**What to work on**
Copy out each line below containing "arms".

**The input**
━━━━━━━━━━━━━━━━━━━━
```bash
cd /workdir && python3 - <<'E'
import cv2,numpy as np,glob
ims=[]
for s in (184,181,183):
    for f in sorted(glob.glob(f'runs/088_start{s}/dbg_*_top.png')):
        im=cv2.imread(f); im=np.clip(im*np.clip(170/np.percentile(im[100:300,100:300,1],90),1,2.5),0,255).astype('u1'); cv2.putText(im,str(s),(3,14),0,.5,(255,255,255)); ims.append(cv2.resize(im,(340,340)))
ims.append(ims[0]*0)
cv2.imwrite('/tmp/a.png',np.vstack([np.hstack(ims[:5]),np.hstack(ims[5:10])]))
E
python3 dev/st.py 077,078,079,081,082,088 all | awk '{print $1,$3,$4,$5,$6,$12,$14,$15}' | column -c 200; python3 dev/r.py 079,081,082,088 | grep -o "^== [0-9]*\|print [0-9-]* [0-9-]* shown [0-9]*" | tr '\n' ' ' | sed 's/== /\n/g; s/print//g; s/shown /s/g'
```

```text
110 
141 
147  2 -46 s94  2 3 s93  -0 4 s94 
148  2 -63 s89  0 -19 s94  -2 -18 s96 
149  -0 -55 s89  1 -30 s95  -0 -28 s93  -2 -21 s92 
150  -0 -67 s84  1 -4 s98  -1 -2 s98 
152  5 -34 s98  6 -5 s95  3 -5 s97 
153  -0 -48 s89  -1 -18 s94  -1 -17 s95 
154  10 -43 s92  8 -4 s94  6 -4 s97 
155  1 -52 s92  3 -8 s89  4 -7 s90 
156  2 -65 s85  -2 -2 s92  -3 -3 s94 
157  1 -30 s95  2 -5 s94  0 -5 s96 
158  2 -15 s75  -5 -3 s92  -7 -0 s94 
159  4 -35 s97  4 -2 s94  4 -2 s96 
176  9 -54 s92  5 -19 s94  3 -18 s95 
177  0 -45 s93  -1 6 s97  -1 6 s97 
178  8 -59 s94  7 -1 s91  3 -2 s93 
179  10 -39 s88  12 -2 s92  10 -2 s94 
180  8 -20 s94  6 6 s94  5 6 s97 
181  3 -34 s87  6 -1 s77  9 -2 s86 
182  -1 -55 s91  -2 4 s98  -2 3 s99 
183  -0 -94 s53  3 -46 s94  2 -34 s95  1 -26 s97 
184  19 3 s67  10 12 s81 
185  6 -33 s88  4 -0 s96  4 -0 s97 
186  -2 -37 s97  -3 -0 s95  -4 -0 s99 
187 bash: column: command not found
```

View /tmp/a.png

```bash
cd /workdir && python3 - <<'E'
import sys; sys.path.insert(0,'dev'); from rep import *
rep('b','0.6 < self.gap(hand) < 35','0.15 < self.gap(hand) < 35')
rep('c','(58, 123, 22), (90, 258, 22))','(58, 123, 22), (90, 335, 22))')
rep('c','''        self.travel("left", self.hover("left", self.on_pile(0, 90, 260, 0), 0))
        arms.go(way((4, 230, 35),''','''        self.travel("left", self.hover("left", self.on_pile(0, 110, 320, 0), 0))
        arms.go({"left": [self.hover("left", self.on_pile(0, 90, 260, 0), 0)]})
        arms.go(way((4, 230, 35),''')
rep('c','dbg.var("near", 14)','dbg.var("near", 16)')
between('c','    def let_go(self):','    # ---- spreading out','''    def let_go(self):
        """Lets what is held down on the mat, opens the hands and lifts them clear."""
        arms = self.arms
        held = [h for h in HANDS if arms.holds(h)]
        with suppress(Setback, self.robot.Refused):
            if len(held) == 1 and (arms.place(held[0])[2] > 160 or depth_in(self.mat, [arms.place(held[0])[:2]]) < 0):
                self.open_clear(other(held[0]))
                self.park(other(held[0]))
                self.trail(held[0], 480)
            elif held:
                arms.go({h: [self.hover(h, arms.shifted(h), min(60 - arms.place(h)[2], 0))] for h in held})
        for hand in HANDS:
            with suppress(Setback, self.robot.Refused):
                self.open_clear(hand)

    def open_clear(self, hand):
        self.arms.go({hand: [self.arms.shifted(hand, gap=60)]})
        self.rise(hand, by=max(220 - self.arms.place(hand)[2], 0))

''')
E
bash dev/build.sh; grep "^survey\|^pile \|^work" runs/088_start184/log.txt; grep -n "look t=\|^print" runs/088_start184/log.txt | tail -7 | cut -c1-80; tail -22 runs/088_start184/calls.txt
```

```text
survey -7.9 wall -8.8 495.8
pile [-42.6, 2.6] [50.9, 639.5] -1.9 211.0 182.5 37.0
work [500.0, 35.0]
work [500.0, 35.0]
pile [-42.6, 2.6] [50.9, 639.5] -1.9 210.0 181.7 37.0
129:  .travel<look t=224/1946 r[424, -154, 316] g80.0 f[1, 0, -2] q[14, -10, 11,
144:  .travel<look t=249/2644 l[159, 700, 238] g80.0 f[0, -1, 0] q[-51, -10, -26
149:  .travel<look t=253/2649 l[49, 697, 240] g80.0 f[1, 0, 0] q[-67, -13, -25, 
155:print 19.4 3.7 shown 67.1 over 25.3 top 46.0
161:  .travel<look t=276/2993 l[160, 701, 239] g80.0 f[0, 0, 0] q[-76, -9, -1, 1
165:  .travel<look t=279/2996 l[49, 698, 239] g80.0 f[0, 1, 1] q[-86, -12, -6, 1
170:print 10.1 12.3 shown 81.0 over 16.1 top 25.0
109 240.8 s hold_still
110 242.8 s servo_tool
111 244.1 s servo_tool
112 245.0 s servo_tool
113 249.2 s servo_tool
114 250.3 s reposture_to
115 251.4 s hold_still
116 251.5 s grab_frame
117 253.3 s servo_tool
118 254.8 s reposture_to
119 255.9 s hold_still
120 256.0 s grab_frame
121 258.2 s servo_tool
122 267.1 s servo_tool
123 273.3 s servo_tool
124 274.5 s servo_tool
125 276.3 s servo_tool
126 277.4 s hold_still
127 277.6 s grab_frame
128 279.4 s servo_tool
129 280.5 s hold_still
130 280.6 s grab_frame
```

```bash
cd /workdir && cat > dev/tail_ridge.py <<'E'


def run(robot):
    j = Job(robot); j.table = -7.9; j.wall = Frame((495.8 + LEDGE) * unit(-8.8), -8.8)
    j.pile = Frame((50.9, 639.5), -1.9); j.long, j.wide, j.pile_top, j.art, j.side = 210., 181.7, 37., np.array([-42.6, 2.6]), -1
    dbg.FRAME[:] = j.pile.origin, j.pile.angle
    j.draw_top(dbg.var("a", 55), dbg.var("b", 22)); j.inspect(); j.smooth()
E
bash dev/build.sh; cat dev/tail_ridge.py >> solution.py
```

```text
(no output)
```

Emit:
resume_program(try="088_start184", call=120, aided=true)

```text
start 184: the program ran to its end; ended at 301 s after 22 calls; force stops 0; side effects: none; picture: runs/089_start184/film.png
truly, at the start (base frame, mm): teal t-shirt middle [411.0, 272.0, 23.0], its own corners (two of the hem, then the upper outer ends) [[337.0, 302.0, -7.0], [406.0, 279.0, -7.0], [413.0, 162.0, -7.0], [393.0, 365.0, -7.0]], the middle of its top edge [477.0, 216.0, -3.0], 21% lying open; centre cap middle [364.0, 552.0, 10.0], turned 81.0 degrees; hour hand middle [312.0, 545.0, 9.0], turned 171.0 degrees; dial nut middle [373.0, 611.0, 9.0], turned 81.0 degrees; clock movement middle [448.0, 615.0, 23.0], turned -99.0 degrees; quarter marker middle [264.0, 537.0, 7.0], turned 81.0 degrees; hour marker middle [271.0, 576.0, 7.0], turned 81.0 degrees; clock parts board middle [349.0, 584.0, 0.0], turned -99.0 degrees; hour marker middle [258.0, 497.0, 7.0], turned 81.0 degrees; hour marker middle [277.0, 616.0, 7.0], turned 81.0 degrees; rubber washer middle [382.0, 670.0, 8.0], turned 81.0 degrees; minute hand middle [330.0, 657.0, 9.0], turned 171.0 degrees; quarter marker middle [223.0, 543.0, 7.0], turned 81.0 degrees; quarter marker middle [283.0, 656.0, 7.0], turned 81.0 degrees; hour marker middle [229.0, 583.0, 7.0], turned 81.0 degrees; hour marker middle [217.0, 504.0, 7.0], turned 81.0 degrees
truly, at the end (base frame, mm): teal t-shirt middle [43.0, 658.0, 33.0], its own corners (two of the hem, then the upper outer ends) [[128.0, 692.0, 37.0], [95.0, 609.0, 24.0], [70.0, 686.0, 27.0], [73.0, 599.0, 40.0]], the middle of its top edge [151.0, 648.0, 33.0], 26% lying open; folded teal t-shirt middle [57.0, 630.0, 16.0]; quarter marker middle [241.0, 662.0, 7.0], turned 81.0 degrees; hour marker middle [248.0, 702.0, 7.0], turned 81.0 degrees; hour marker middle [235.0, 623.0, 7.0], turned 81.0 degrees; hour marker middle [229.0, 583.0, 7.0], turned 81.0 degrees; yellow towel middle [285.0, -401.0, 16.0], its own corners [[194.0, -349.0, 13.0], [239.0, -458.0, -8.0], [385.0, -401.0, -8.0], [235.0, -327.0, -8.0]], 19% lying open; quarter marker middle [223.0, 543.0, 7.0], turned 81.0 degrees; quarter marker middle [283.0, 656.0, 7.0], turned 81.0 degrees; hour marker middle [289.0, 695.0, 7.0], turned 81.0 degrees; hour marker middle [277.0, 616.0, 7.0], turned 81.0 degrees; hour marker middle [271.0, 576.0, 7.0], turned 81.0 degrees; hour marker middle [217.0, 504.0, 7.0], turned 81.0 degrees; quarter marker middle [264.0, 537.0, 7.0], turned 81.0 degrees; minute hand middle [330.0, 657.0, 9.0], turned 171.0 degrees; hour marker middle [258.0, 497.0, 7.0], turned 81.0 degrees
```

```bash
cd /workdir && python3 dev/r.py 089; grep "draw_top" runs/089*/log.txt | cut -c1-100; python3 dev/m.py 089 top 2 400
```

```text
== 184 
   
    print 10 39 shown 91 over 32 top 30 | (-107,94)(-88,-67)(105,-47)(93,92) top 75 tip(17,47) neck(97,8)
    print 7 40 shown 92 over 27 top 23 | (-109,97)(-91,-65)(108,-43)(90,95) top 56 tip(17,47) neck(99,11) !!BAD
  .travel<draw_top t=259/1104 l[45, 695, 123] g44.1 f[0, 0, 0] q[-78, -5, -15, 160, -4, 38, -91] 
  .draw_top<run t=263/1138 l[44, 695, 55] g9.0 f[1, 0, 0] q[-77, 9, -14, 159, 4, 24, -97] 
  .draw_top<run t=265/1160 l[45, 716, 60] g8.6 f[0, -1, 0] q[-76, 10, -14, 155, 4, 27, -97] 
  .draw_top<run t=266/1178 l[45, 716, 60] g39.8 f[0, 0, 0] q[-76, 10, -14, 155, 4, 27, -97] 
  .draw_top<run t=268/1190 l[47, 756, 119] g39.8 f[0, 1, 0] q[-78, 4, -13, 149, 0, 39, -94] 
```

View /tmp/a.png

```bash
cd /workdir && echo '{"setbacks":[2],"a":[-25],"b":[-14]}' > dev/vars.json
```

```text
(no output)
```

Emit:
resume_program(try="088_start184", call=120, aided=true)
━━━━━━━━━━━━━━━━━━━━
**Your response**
        arms.go(way((4, 230, 35),''','''        self.travel("left", self.hover("left", self.on_pile(0, 110, 320, 0), 0))
        arms.go({"left": [self.hover("left", self.on_pile(0, 90, 260, 0), 0)]})
        arms.go(way((4, 230, 35),''')
        arms = self.arms
        held = [h for h in HANDS if arms.holds(h)]
            if len(held) == 1 and (arms.place(held[0])[2] > 160 or depth_in(self.mat, [arms.place(held[0])[:2]]) < 0):
                arms.go({h: [self.hover(h, arms.shifted(h), min(60 - arms.place(h)[2], 0))] for h in held})
        self.arms.go({hand: [self.arms.shifted(hand, gap=60)]})
        self.rise(hand, by=max(220 - self.arms.place(hand)[2], 0))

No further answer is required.